Книга Горбачев. Его жизнь и время, страница 172. Автор книги Уильям Таубман

Разделитель для чтения книг в онлайн библиотеке

Онлайн книга «Горбачев. Его жизнь и время»

Cтраница 172

Ввиду нарастающего экономического кризиса и этнических столкновений в конце июля Межрегиональная депутатская группа провела нечто вроде мини-съезда, за которым последовала вторая, уже более масштабная конференция в сентябре. Некоторые из лидеров группы установили связь с бастующими шахтерами. Поначалу шахтеры отнеслись к политикам подозрительно и не шли на контакт, вспоминал депутат-либерал Гавриил Попов, но постепенно обе стороны кое-чему научились друг от друга. Депутаты внушали шахтерам, что нужно выдвигать не только экономические, но и политические требования. А шахтеры, по словам Попова, дали либералам понять, что важнее всего мобилизовать “массы” [1529].

Между тем Горбачев все больше раздражал консерваторов. Реакция на его выступление на июньском пленуме ЦК уже приближалась к тому “шуму в зале” (вплоть до недовольных возгласов), каким обычно встречали речи Сахарова и других либералов на Первом съезде народных депутатов.

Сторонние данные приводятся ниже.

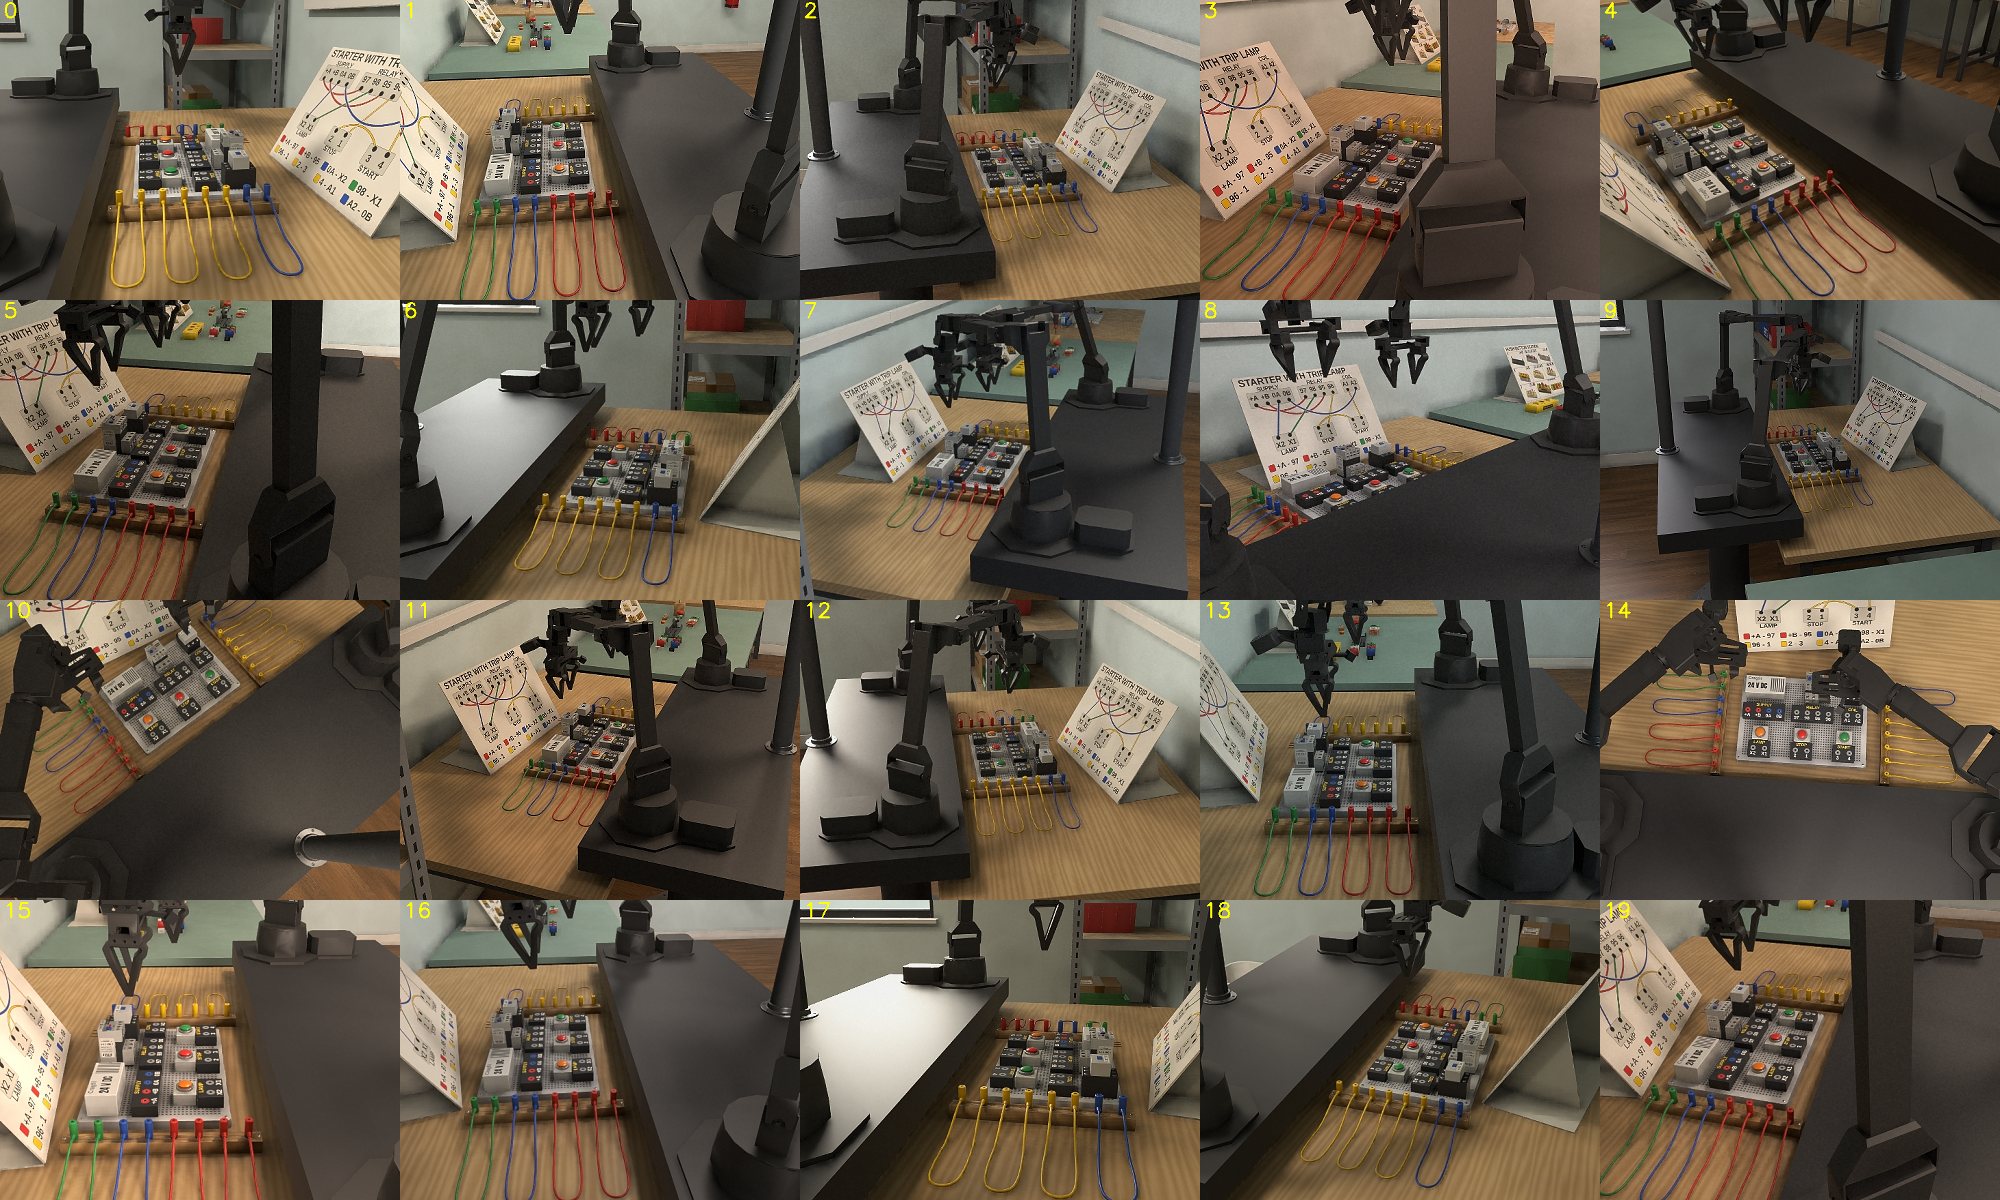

На пленумах, проходивших той осенью, член аппарата ЦК Брутенц сидел в дальней части зала и слышал, как кое-кто ворчит, слушая Горбачева: “болтун”, “нарцисс”, “артист”, “опять завел свою шарманку”. 9 декабря первый секретарь Кемеровского обкома Александр Мельников осмелился съязвить, что “за эту критическую обстановку в стране нас хвалит весь буржуазный мир и настоящие противники, благословляет Папа”. На это Горбачев ответил: “Если Центральному комитету нужно новое руководство, новое Политбюро, то, я думаю, Политбюро может сегодня же определиться… Давайте уж все точки над i ставить, если мы уже дошли до такого обвинения, что нас, дескать, хвалят буржуазия и Папа” [1530]. Но ЦК никак на это не отреагировал.


Это был не первый и не единственный раз в 1989 году, когда Горбачев заговаривал об отставке. Впервые Черняев услышал подобные разговоры в Пицунде, во время январского отпуска: “Не бросить ли все, не отойти ли в сторону… пусть те, кто получил свободу, покажут, умеют ли они ею пользоваться”. Но тогда, как решил Черняев, Горбачев говорил так в шутку. А вот в августе, в Форосе, “разговор уже шел всерьез”. Слова, которые произнесла там Раиса Максимовна, показались Черняеву “продолжением их раздумий один на один”: “Пора, Михаил Сергеевич, замкнуться в частной жизни, уйти и писать мемуары. Ты свое дело сделал” [1531]. Похожие разговоры, по-видимому, велись и позже, потому что в следующем году Горбачев по крайней мере дважды заверял Шахназарова: “Да, дело в основном сделано. Теперь вопрос только в том, чтобы дальше все шло как можно менее болезненно, без крови” [1532].

Горбачев не ушел в отставку. Хотя, возможно, ему стоило уйти – ради себя же самого и особенно ради жены, которая гораздо ближе к сердцу, чем он, принимала все беды и сложности. Давление на Горбачева нарастало, и, судя по его поведению в оставшуюся часть года, это не проходило для него даром. Из докладных записок, надиктованных в Форосе, явствует, что Горбачев силился убедить себя самого в том, что, несмотря на все неприятные события, для паники нет причин, что нужно прежде всего “спокойно оценивать факты и явления нынешней ситуации в стране, не впадая в крайности… Надо видеть всю реальную картину, всю совокупность взаимодействующих факторов, четко определять, где мы находимся, каковы логически вытекающие из этого анализа действия”.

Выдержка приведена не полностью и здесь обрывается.